Foi aí que desenvolveu um exótico hábito, o que fazia com que algumas pessoas o considerassem um tanto maluco. Quando recebia o pagamento no final do mês, ele vestia sua melhor roupa e ia ao restaurante Cabana, então considerado a melhor churrascaria da cidade, de propriedade da família de Massimo Ferrari, hoje dono do Massimo.

Sentava-se sozinho e estudava lentamente o cardápio. Gastava mais do que poderia gastar para um garçom de lanchonete.
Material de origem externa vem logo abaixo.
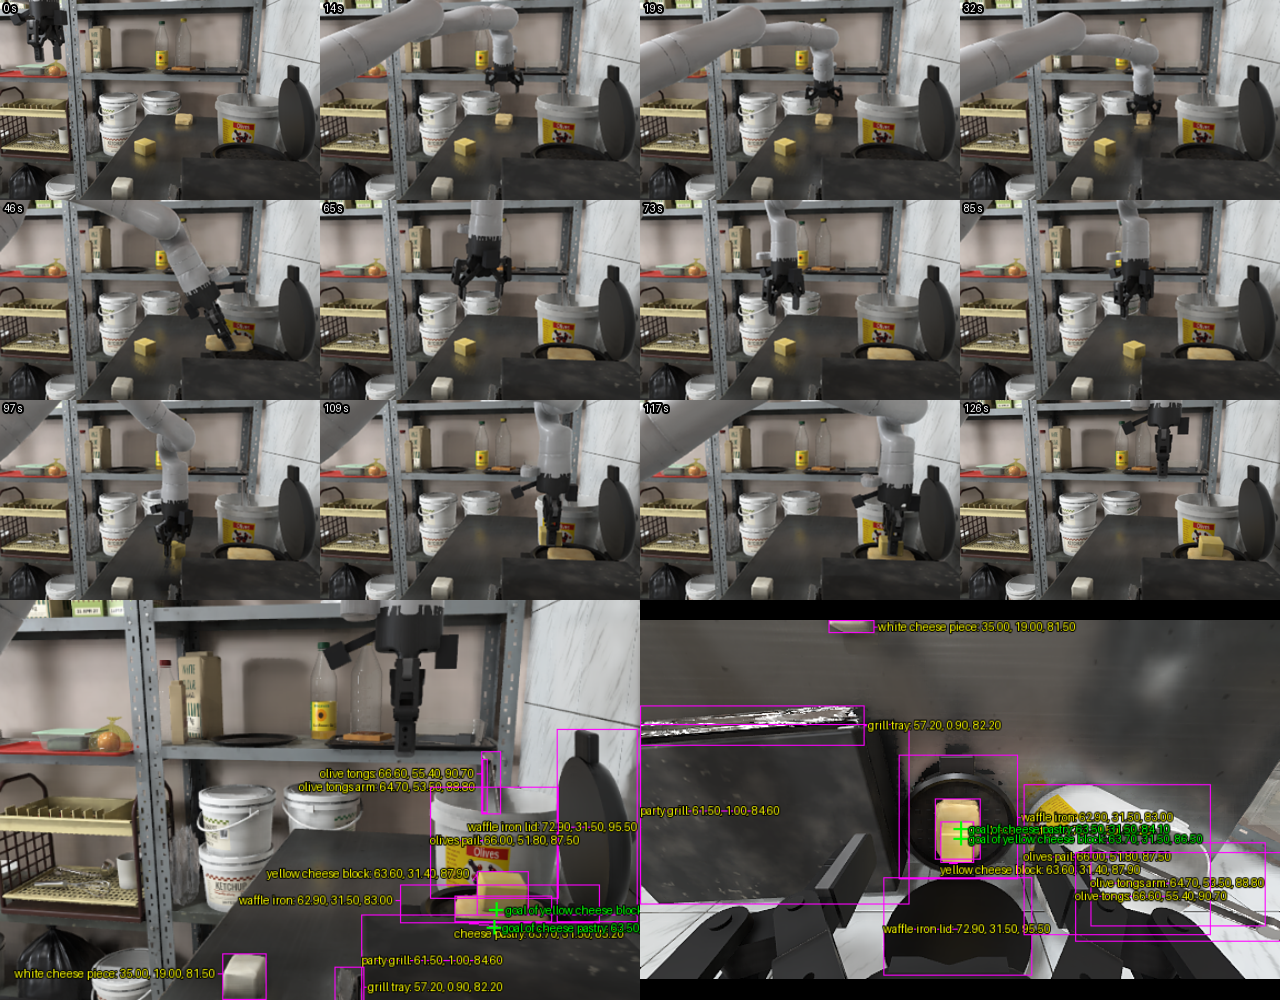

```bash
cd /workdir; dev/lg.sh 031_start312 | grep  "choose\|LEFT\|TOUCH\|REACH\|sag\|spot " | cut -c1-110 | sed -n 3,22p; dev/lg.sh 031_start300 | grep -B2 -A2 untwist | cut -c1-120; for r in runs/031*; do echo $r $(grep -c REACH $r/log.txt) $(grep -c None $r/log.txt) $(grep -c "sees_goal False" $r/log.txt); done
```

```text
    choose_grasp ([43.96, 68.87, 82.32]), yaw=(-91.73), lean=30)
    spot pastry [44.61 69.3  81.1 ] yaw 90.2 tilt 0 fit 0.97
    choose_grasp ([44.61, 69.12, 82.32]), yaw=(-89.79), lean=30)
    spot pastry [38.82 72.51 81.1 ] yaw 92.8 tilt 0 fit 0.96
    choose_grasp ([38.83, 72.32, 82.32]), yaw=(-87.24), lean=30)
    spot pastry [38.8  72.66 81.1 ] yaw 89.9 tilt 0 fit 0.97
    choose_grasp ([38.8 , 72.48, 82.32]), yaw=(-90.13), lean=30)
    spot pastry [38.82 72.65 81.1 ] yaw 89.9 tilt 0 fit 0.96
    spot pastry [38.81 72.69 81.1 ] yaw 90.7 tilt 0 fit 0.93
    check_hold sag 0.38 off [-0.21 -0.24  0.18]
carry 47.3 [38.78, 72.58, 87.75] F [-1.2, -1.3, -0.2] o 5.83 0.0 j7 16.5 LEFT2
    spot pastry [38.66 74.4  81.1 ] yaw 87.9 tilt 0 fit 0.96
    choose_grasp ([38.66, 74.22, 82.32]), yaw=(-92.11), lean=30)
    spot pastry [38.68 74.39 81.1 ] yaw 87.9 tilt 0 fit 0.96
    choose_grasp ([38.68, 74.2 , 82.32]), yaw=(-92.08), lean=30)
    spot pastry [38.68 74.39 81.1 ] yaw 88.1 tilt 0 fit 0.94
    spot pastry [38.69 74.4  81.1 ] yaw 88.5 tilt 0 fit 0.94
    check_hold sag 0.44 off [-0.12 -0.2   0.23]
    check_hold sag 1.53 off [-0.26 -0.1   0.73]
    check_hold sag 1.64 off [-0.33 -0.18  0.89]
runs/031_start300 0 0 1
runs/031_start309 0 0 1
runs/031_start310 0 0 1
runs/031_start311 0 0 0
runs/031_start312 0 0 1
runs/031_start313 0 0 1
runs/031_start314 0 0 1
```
Não estava apenas querendo comer bem, longe da pensão. "Já pensava em ter meu próprio restaurante."

Acabou cavando um emprego de garçom no Cabana, onde, além de desfrutar de um bom prato, teria todo o tempo para aprender como se cuida de um restaurante. "Cada dia era uma aula."

Conversador, foi fazendo amigos entre os clientes, muitos deles ricos. Arrumou um sócio, e surgiria assim o Rubayat.

O sócio, libanês, adorava o poeta persa Omar Khayan, autor, entre outras obras, de "Rubayat". Não era um nome apropriado para uma churrascaria, mas assim ficou. "Ele é quem tinha o dinheiro, eu não podia reclamar."

Em 1957, nascia no centro da cidade o primeiro restaurante daquele ex-garçom. Desde então, ele não parou de crescer. Abriu novas casas nas regiões mais nobres de São Paulo, agora ao lado do filho Belarmino. Chegou a comprar uma fazenda para ter o suprimento de sua própria carne.

Numa espécie de viagem de volta, ele e seu filho abriram neste ano um restaurante em Madri, uma réplica do Rubayat - um nome que soou estranho para os espanhóis, por não ter nenhuma associação com o Brasil nem com churrascaria, mais lembrando a culinária oriental.

Para ajudar a explicar a razão do nome, colocaram um detalhe no cardápio. Em uma de suas páginas, com destaque, existe um relato de vida: a história de um emigrante espanhol que foi, sozinho, tentar a sorte no Brasil. "Tive sorte e paciência", diz ele, que completou neste mês 75 anos.

Desta vez, porém, o aniversário foi comemorado na Espanha, onde estava trabalhando. "Sempre quis voltar a ter um pé na terra em que nasci. Acho que isso faz parte dos sonhos de todo emigrante. Queremos mostrar que vencemos."

Coluna originalmente publicada na Folha de S.Paulo, editoria Cotidiano.